Plagued by a clumsy script, the Bob Marley biopic often falls flat, despite the music.

It’s no easy task to recount the life of a figure as revered as the prophet of reggae. After subtly portraying the controversial Richard Williams, father of tennis champions Serena and Venus, in King Richard three years earlier, director Reinaldo Marcus Green seemed capable of delivering a nuanced account of the rise of Bob Marley, a world star from one of the world’s poorest and most violent ghettos.

But the project, headed up by the Marley family with Rita and Ziggy as executive producers, seems to have been smoothed over at every stage, ending up with the feeling of watching a kind of anthology of Bob’s career, with different episodes of his life piled on top of each other with no real connection to one another.

Bob Marley: One Love - Official Trailer (2024 Movie)

Paramount Pictures

The film begins in December 1976, amidst a Jamaica plunged into a bloody electoral campaign between two parties and their gangs. Bob Marley, then at the height of his glory, narrowly escapes assassination at home, a consequence of his political neutrality. We then follow his time exiled in London, where he records Exodus, his most popular album. But the studio scenes, despite a rather credible Kingsley Ben-Adir, lack punch, with uninspired dialogue. Fortunately, there is the music...

Above all, the film, which essentially revolves around the relationship between Bob and Rita, lacks any real stakes. The only standout characteristic that is identified in the long term is Bob Marley’s “worldly drift”, which Rita (played by Lashana Lynch) does not fail to remind him of during a shouting match in Paris after a cocktail party. The director also leaves us wanting more after teasing Bob’s long-awaited tour of Africa, of which we only see archive footage in an anticlimactic ending.

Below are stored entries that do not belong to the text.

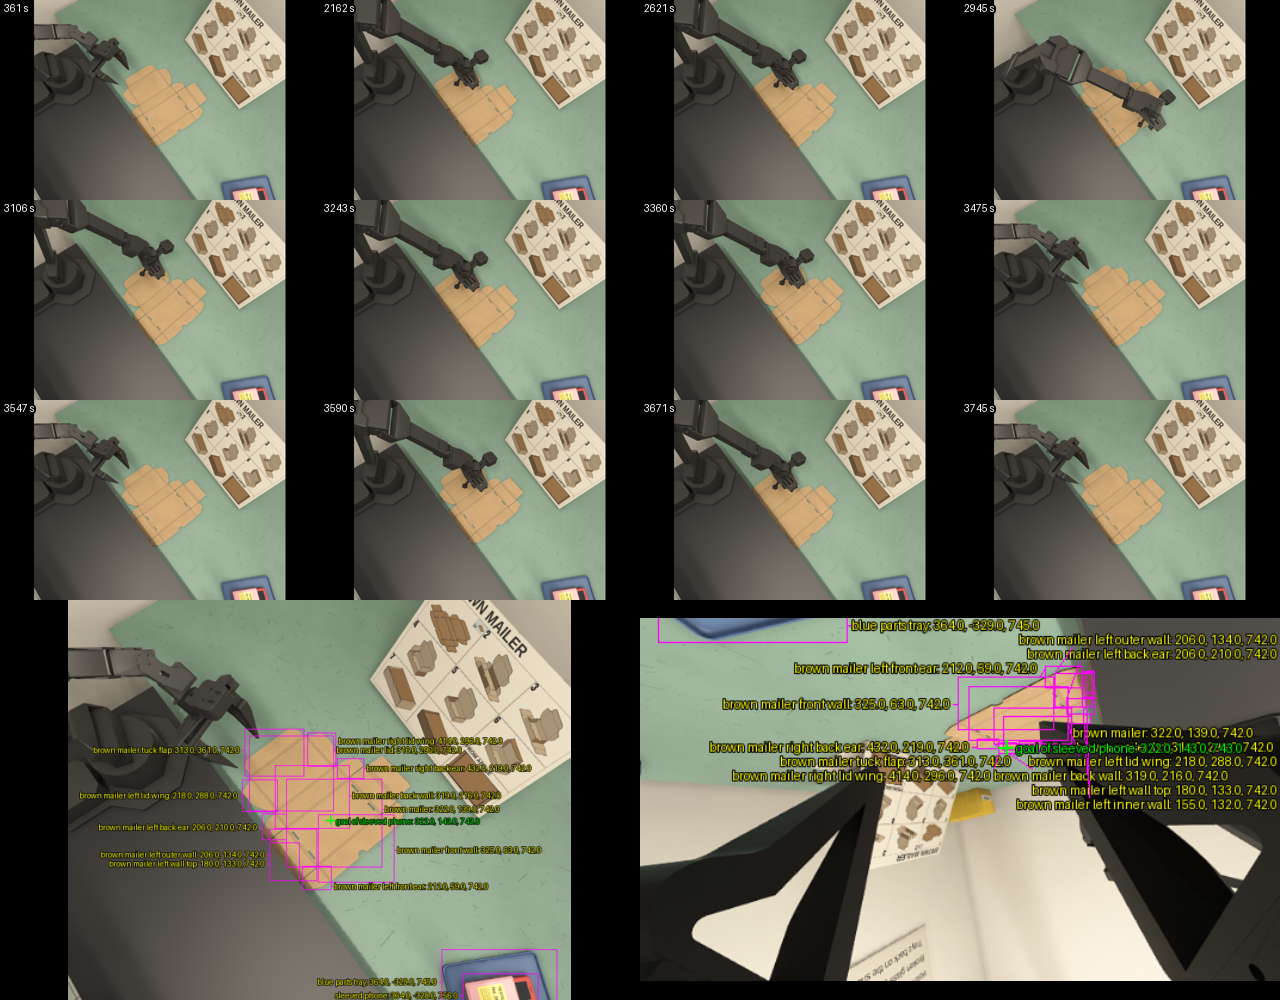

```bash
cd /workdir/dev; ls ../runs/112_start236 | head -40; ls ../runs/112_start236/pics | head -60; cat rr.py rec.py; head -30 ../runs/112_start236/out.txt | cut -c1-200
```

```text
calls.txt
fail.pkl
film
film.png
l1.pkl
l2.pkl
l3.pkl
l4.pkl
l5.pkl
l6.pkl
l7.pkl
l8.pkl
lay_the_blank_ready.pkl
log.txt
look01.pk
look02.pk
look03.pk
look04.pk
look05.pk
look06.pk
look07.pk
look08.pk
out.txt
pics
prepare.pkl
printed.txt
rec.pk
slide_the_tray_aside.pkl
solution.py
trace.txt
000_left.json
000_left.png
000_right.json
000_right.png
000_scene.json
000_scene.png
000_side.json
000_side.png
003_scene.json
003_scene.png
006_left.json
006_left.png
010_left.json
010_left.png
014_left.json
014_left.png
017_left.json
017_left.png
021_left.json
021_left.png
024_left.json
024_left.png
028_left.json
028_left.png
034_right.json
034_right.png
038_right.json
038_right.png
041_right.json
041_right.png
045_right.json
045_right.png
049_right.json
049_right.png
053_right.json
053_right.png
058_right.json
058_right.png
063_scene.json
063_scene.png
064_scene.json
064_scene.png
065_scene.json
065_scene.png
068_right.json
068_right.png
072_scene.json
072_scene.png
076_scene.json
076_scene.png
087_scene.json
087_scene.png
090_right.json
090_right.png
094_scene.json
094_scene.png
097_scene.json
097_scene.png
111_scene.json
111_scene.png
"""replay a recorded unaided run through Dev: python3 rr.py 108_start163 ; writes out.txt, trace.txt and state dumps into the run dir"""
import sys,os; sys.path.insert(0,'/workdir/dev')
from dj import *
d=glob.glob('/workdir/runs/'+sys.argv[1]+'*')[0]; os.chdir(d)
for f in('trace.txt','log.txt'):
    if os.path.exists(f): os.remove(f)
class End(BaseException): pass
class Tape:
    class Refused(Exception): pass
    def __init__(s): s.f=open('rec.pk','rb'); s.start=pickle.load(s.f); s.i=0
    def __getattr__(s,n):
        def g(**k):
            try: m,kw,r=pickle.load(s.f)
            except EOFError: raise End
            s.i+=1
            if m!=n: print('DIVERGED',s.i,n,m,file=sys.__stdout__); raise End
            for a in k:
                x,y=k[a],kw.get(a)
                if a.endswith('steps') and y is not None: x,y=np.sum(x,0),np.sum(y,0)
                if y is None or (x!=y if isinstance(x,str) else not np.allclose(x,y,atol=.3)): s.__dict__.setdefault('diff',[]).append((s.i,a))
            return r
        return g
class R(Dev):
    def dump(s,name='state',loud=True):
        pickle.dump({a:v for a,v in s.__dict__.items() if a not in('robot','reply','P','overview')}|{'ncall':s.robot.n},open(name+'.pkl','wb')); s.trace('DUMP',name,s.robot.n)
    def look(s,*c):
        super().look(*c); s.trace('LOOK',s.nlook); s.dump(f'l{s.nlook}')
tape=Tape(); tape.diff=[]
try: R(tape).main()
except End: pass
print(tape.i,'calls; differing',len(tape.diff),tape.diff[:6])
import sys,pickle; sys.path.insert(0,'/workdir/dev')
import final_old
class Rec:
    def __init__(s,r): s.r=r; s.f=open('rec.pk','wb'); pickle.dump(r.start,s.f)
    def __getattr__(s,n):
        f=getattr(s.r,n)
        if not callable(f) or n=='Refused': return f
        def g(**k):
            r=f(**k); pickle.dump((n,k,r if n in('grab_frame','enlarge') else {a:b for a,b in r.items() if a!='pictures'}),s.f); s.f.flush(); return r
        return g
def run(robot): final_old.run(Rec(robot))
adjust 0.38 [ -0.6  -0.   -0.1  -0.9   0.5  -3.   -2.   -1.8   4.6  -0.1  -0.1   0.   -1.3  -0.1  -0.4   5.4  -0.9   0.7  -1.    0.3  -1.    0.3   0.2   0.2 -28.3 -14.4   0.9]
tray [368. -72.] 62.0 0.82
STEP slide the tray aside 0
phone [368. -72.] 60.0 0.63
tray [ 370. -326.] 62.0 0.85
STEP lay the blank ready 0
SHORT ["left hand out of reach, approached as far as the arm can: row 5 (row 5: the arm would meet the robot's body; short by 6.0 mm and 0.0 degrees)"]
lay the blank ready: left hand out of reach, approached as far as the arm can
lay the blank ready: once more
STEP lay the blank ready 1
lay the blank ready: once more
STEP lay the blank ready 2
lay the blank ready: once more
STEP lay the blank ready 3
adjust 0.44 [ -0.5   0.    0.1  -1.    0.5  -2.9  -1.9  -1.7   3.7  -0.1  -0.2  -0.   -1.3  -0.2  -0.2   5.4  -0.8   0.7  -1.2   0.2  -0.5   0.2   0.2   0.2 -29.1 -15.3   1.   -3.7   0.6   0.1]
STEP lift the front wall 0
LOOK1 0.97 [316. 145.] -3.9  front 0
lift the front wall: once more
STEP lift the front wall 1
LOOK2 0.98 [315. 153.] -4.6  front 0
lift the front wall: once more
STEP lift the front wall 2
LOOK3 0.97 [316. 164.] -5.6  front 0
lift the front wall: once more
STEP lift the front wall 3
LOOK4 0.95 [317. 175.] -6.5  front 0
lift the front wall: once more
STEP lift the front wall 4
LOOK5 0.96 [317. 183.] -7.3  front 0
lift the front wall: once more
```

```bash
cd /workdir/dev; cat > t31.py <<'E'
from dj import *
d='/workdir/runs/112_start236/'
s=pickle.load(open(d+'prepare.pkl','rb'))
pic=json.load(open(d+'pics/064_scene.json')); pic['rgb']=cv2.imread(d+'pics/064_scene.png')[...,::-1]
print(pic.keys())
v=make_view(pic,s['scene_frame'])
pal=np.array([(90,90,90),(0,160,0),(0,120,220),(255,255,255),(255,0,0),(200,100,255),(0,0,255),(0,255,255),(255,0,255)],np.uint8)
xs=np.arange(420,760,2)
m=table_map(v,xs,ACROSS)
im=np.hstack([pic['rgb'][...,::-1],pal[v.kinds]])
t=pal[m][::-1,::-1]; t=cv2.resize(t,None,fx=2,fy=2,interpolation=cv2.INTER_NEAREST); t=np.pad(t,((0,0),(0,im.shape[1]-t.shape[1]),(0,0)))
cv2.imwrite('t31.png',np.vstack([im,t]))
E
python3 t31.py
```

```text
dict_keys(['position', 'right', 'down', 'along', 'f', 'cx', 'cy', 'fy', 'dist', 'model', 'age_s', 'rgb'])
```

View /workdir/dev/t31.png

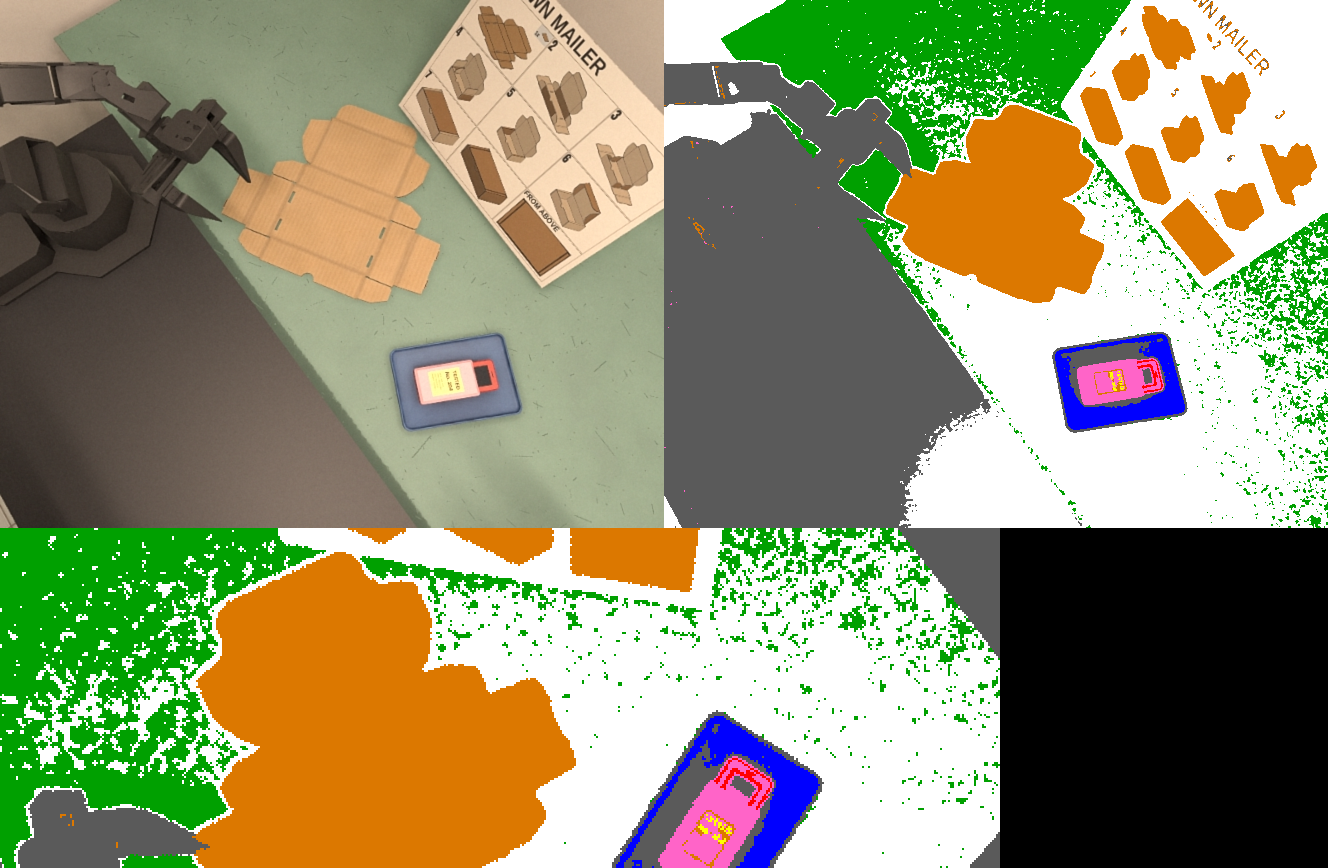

There were undoubtedly too many constraints and obligatory passages to build something more ambitious with this film. Yet Marley’s career - a man who lived in extreme poverty but always believed in his destiny, an artist who tried out tons of projects in the 60s with Peter Tosh and Bunny Wailer, who are all but forgotten in the film - is full of incredible stories (and dark sides) to tell. And when you think of works like Reign Supreme (Le Monde de demain) about NTM or Bohemian Rhapsody about Queen, there was still much more that could’ve been done...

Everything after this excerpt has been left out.